Acima de qualquer frescura, a velha fórmula de guitarras altas, bateria firme, solos sutis, letras propositalmente ingênuas, e espírito jovem estão de volta em grande estilo! Podemos notar o conforto de Rivers Cuomo e sua "turma colegial já quarentona" ao executar novos hinos do indie rock, como as envolventes "Ain't Got Nobody" e "Lonely Girl", canções que nos levam a um hipotético baile em que todos dançam ao som do rock 'n' roll (sim, igual ao clipe de "Buddy Holly"!).

E o que falar do excelente single cadenciado "Back to the Shack", com sua descarada homenagem à simplicidade de uma boa música? E a diversão não acaba por aqui, pois "The British Are Coming" e "Da Vinci" não geram mais do que uma emoção completa e quase juvenil, com suas "curvas melancólicas" que lembram o melhor daquilo que Rivers Cuomo e sua trupe fizeram em seu glorioso passado.

Faixas como "Eulogy for a Rock Band" e "Cleopatra" trazem algumas pequenas surpresas melódicas e estruturais, mas sem fugir da marca registrada do grupo. E o que falar do ritmo solto e espírito 'glam rock' de "I've Had It Up to Here", além das brincadeiras pseudo-épicas presentes na trilogia conclusiva formada pelas faixas "I. The Waste Land", "II. Anonymous" e "III. Return to Ithaka"? Diversão garantida em todos os sentidos, meus caros!

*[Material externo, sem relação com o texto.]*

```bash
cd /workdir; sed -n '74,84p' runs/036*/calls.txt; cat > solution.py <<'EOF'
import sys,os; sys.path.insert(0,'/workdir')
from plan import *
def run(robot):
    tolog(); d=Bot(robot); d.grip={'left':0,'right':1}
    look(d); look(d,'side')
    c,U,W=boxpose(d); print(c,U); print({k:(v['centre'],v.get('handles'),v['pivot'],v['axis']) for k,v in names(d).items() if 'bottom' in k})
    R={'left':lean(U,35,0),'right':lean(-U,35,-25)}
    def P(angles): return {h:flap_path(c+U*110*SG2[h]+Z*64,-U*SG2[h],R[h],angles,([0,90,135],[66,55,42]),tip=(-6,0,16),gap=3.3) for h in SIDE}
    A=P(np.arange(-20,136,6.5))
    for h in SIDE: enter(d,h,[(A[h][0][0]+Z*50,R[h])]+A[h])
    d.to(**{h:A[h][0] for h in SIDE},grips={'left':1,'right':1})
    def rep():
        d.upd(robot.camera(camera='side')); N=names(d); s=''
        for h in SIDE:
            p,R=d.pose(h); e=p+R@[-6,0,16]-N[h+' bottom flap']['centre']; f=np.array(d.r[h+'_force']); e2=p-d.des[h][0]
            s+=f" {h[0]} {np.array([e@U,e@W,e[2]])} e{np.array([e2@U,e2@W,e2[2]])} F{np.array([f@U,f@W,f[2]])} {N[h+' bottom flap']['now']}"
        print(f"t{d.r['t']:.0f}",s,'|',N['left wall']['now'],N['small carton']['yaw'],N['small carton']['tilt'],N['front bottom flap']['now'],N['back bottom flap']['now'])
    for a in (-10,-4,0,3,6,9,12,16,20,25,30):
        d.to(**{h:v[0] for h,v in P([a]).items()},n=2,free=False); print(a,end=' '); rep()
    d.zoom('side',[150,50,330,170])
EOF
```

Com ótimas músicas, ausência de pontos fracos, e uma produção limpa e refinadíssima, o Weezer provou que a evolução musical se resume apenas na entrega de trabalhos de qualidade. E se me permitem o devaneio, não quero pensar que "tudo ficará bem no fim", como o título do álbum sugere. Prefiro pensar que "tudo ficará bem neste inspirado recomeço". E que venham novas coleções de pérolas sonoras desses pequenos grandes 'nerds' no futuro!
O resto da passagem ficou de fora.